Docker Compose v3 service config converted for a GitOps repo

Input
{
  "version": "3.9",
  "services": {
    "api": {
      "image": "node:18",
      "environment": {
        "NODE_ENV": "production",
        "PORT": 3000
      },
      "ports": ["3000:3000"],
      "depends_on": ["postgres"]
    },
    "postgres": {
      "image": "postgres:15",
      "environment": {
        "POSTGRES_PASSWORD": "secret"
      }
    }
  }
}
Output
version: '3.9'
services:
  api:
    image: 'node:18'
    environment:
      NODE_ENV: production
      PORT: 3000
    ports:
      - '3000:3000'
    depends_on:
      - postgres
  postgres:
    image: 'postgres:15'
    environment:
      POSTGRES_PASSWORD: secret

'3.9' is quoted because bare 3.9 would be parsed as a float. PORT: 3000 is not quoted because it's already a number.

Edge cases, handled

YAML reserved values

Strings like 'true', 'false', 'null', 'yes', 'no', 'on', 'off' are YAML booleans/nulls if unquoted. Any JSON string matching these values is automatically quoted in the output.

Strings with colons

A string like 'host:port' contains a colon, which YAML interprets as a key-value separator. These strings are quoted automatically to prevent parse errors.

OpenAPI and JSON Schema

JSON Schema documents — including OpenAPI/Swagger specs — convert cleanly. $ref pointers, allOf/oneOf/anyOf arrays, and all schema keywords are preserved exactly.

Frequently asked questions

Why are some strings quoted in the YAML output and others aren't?

YAML has reserved values — 'true', 'false', 'null', 'yes', 'no', 'on', 'off', and bare numbers. Any JSON string that would be misinterpreted as one of these is automatically quoted. Strings containing colons, leading/trailing spaces, or special characters are also quoted. Everything else is left unquoted.

Can I convert JSON Schema or OpenAPI specs to YAML?

Yes. JSON Schema and OpenAPI/Swagger documents are valid JSON and convert cleanly to YAML. The $ref pointers, allOf/oneOf arrays, and all schema keywords are preserved. Many teams use JSON internally and YAML for their public API docs — this converter handles that workflow.

Does the YAML output use anchors and aliases?

No. The output uses noRefs mode — every value is written out fully, with no YAML anchors (&) or aliases (*). This produces more verbose but maximally portable YAML that any parser handles without issues.

I need to convert a GitHub Actions workflow from JSON to YAML — will this work?

Yes.
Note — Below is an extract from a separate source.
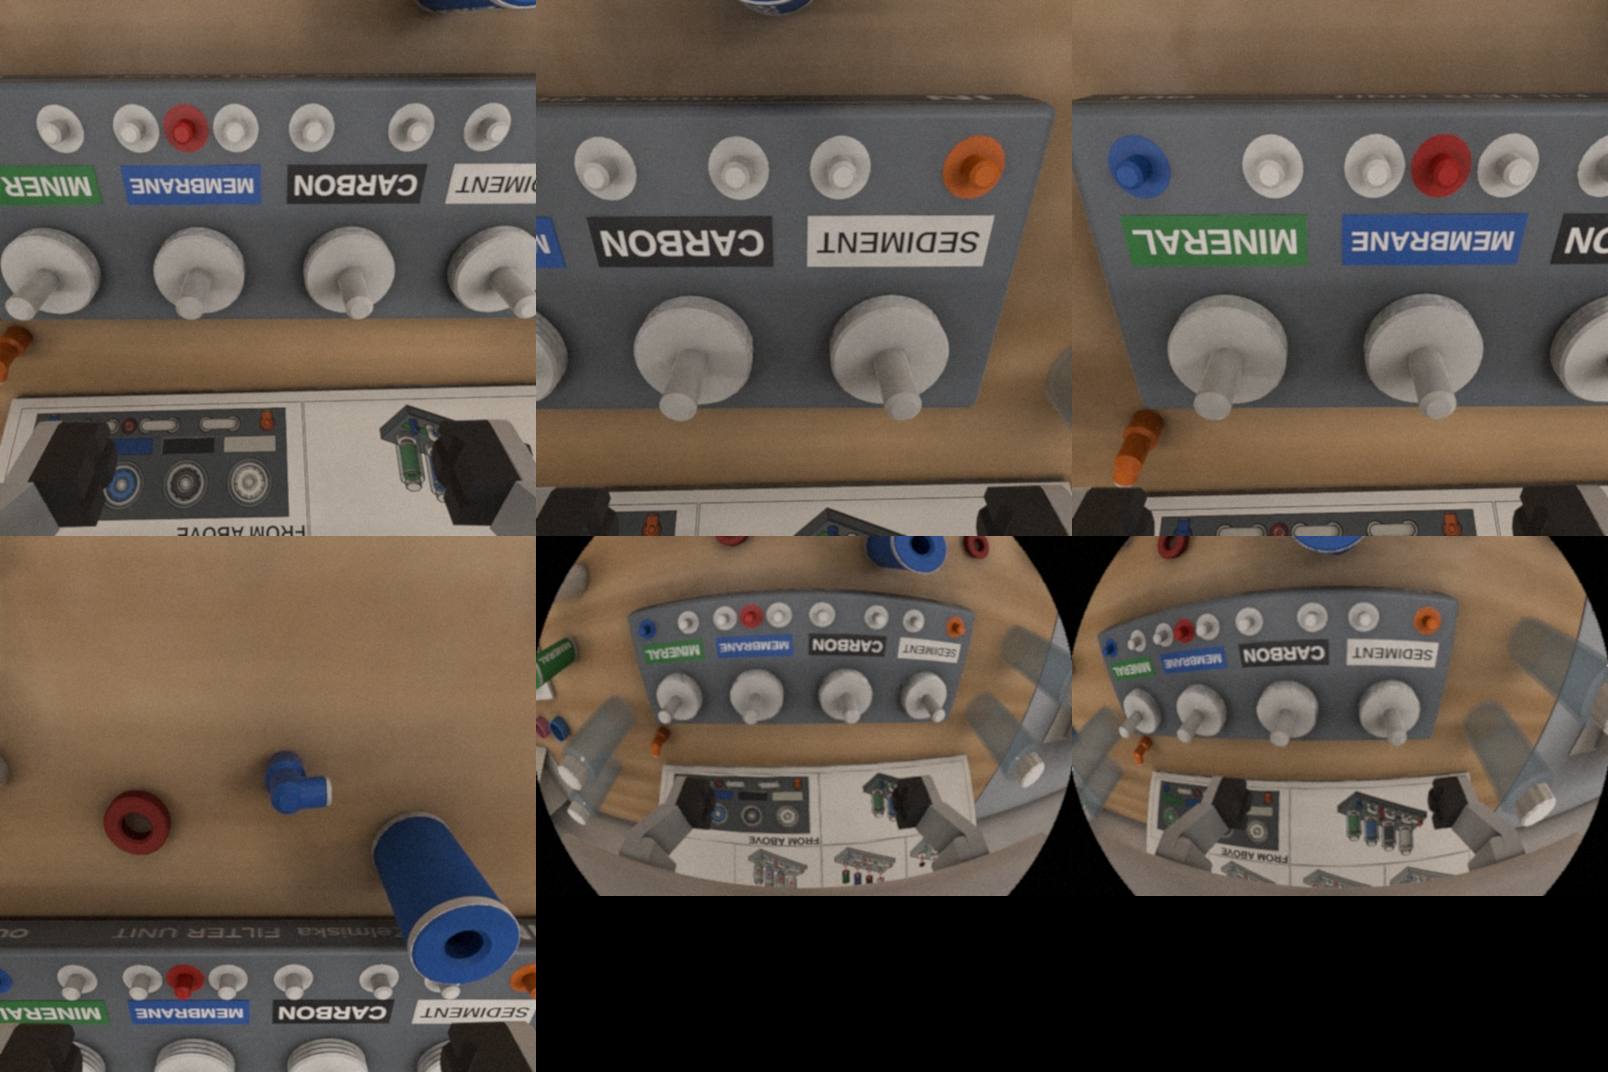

GitHub Actions workflows are standard YAML. If you have the equivalent JSON structure, this converts it directly. Note that 'on' (the workflow trigger key) is a YAML reserved word and will be quoted as 'on' in the output — GitHub Actions handles quoted 'on' correctly.

What indentation does the YAML output use?

Two spaces by default, which is the most common convention for Kubernetes, Docker Compose, and GitHub Actions. The indentation is consistent throughout the entire document.